En bref — La visite récente du chef du gouvernement israélien à Mascate bouscule la position de médiateur régional du sultanat d’Oman. En effet, alors qu’Oman est habitué à prôner la neutralité dans la rivalité entre l’Arabie Saoudite et l’Iran, sa position pourrait être remise en cause du fait de son rapprochement vis-à-vis de l’État hébreu, allié du royaume wahhabite et grand ennemi de la République islamique.

Mascate. Depuis l’accession au pouvoir de Qaboos ibn Said al-Said en 1970, le sultanat d’Oman fait figure de médiateur dans la région. Depuis plusieurs années, Oman essaie d’ailleurs de favoriser les discussions et les négociations entre les deux rivaux régionaux que sont l’Iran et l’Arabie Saoudite, ainsi qu’entre les différentes parties dans le conflit qui embrase le Yémen (5). Par ailleurs, Oman avait aussi permis la tenue de discussions entre les États-Unis et l’Iran à propos du JCPOA (1).

Le 25 octobre dernier, le Premier ministre israélien Benyamin Netanyahu s’est rendu à Oman afin d’y rencontrer le sultan Qaboos. Nous faisions déjà état, il y a deux semaines, de ces visites officielles israéliennes à Mascate et Abu Dhabi (2).

La visite de Benyamin Netanyahu à Oman est symbolique pour deux raisons. La première : le sultanat étant un pays arabe, cette visite s’inscrit dans la politique israélienne de rapprochement en vue d’une alliance de circonstance entre l’État hébreu et certains États arabes, avec en première ligne l’Arabie Saoudite. La seconde est dans le prolongement de la première : cette volonté d’entretenir des liens s’inscrit dans l’adage selon lequel “l’ennemi de mon ennemi est mon ami”. L’objectif, ici, est d’isoler diplomatiquement la République islamique d’Iran et de faire front contre elle, avec notamment le soutien d’un mastodonte international : les États-Unis.

Où se situe “le monde occidental” dans la diplomatie omanaise ? Vis-à-vis des États-Unis, Oman représente un partenaire de commerce : en 2017, plus de deux milliards de biens américains ont été envoyés à Oman, ces derniers étant principalement des voitures, des matériaux industriels et du matériel militaire.
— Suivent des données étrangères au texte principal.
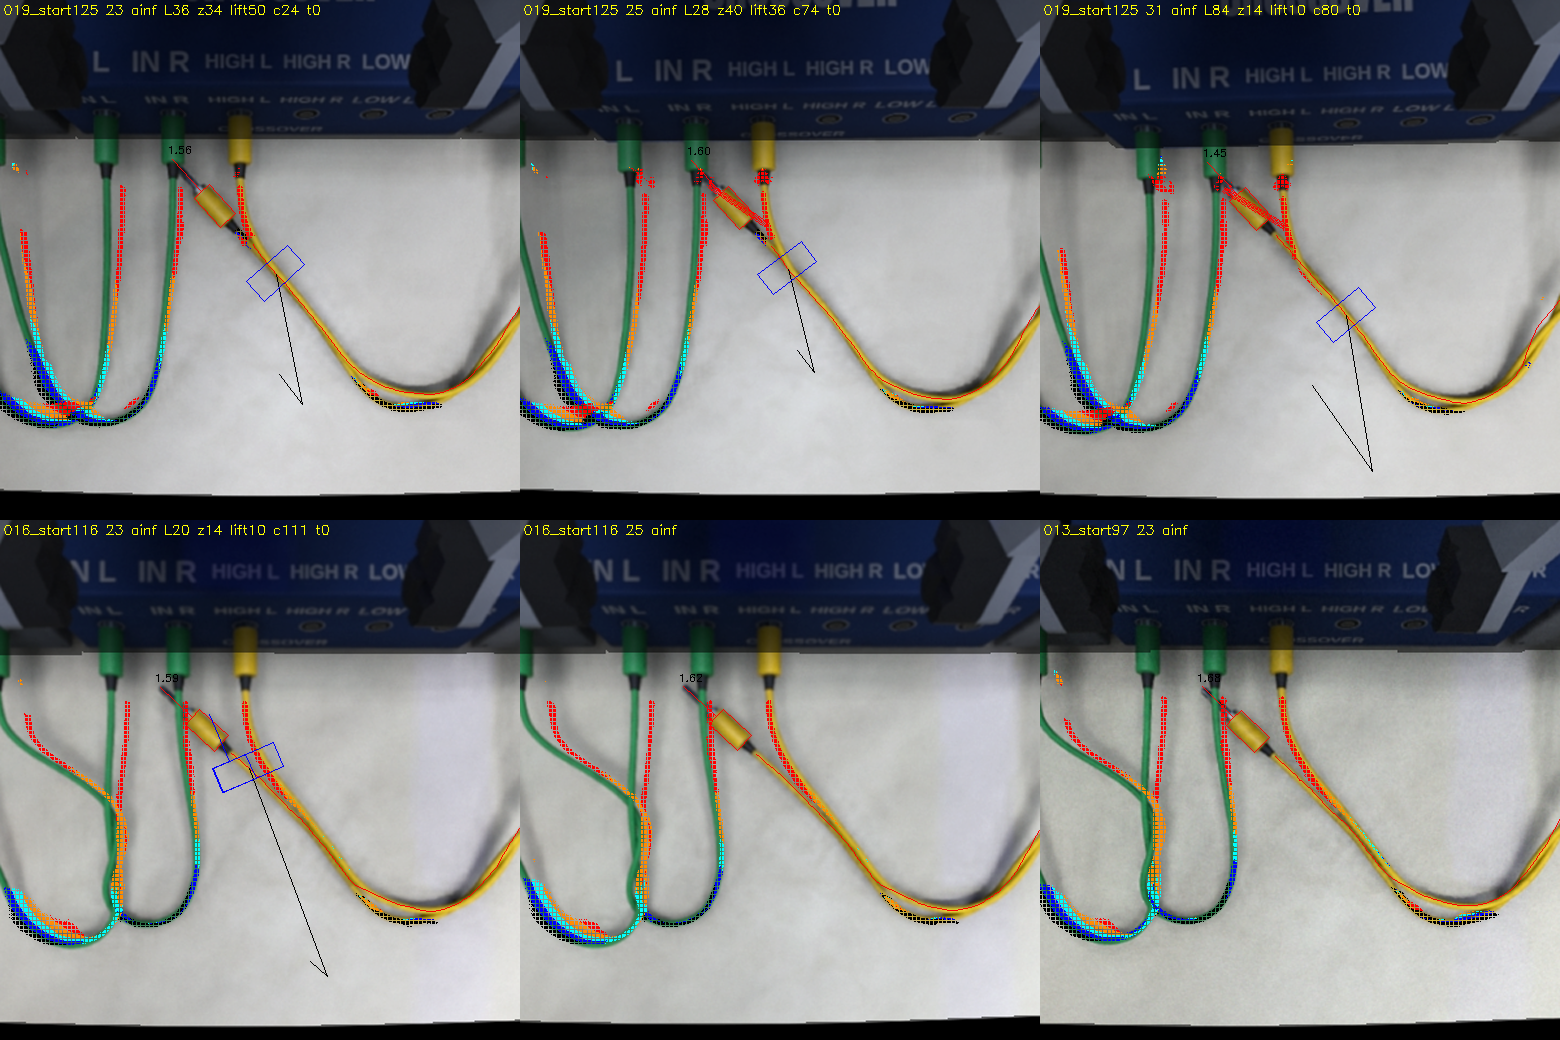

En contrepartie, le sultanat transmit aux États-Unis en majorité de la matière plastique et des produits fertilisants. En substance, leur relation commerciale n’est que très peu basée sur le pétrole et les hydrocarbures (3).

Concernant l’Union, le ministère omanais des Affaires étrangères et le Service Européen pour l’Action Extérieure (SEAE) ont signé en septembre dernier un accord de coopération visant à promouvoir le dialogue dans des domaines d’intérêt mutuel (4).

Perspectives :

  • La question de la succession se pose de plus en plus à Oman. Bien que de fortes rumeurs font état, depuis plusieurs mois, d’un favori à la succession en la personne du cousin du sultan, Sayyid Asaad ibn Tariq al-Said, aucune annonce officielle n’a été faite. Cette question est toutefois fondamentale : le successeur de Qaboos jouera-t-il aussi la carte de la médiation et de la neutralité ?
  • La question palestinienne semble être passée au second plan depuis le début de la décennie 2010. Cette perte d’intensité peut expliquer, en partie, la réussite de la politique de rapprochement entre Israël et les États arabes, qui ne semble pas destinée à s’arrêter prochainement.

Sources :

  1. “Un rôle que nous avons quelque peu surestimé” selon Marc Valeri, spécialiste du sultanat d’Oman  : Entretien avec Marc Valeri – Le point sur Oman, Les Clés du Moyen-Orient, 20 mai 2016.
  2. DENTICE Giuseppe, Israël-Golfe : la recherche de la stabilité au Moyen-Orient passe par l’Iran ( ?), La Lettre du Lundi, 5 novembre 2018.
  3. KATZMAN Kenneth, Oman : Reform, Security and U.S. Policy, Congressional Research Service, 9 novembre 2018.
  4. L’UE et Oman signent un accord de coopération, Service Européen pour l’action extérieure, 20 septembre 2018.
  5. YADAV Stacey Philbrick, Oman is a mediator in Yemen. Can it play the same role in Qatar ?, The Washington Post, 22 juillet 2017.